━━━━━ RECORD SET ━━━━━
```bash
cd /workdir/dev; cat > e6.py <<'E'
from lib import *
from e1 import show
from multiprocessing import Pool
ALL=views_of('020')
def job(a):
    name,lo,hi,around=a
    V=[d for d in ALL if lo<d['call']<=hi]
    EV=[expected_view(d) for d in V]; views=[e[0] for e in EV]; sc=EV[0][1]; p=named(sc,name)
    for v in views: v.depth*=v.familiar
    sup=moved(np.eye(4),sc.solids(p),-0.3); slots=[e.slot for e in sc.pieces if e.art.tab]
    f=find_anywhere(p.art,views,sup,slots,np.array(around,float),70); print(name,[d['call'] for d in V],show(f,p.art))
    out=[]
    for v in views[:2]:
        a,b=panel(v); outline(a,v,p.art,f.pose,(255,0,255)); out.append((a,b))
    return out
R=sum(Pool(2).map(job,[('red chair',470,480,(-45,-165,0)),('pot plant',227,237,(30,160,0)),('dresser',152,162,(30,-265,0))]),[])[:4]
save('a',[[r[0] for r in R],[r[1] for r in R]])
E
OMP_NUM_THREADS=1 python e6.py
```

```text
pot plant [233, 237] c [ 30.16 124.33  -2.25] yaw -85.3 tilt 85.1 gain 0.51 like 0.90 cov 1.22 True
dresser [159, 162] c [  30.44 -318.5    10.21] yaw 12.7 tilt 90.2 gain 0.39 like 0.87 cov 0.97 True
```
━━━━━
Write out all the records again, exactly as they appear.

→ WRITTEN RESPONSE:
```bash
cd /workdir/dev; cat > e6.py <<'E'
from lib import *
from e1 import show
from multiprocessing import Pool
ALL=views_of('020')
def job(a):
    name,lo,hi,around=a
    V=[d for d in ALL if lo<d['call']<=hi]
    EV=[expected_view(d) for d in V]; views=[e[0] for e in EV]; sc=EV[0][1]; p=named(sc,name)
    for v in views: v.depth*=v.familiar
    sup=moved(np.eye(4),sc.solids(p),-0.3); slots=[e.slot for e in sc.pieces if e.art.tab]
    f=find_anywhere(p.art,views,sup,slots,np.array(around,float),70); print(name,[d['call'] for d in V],show(f,p.art))
    out=[]
    for v in views[:2]:
        a,b=panel(v); outline(a,v,p.art,f.pose,(255,0,255)); out.append((a,b))
    return out
R=sum(Pool(2).map(job,[('red chair',470,480,(-45,-165,0)),('pot plant',227,237,(30,160,0)),('dresser',152,162,(30,-265,0))]),[])[:4]
save('a',[[r[0] for r in R],[r[1] for r in R]])
E
OMP_NUM_THREADS=1 python e6.py
```

```text
pot plant [233, 237] c [ 30.16 124.33  -2.25] yaw -85.3 tilt 85.1 gain 0.51 like 0.90 cov 1.22 True
dresser [159, 162] c [  30.44 -318.5    10.21] yaw 12.7 tilt 90.2 gain 0.39 like 0.87 cov 0.97 True
```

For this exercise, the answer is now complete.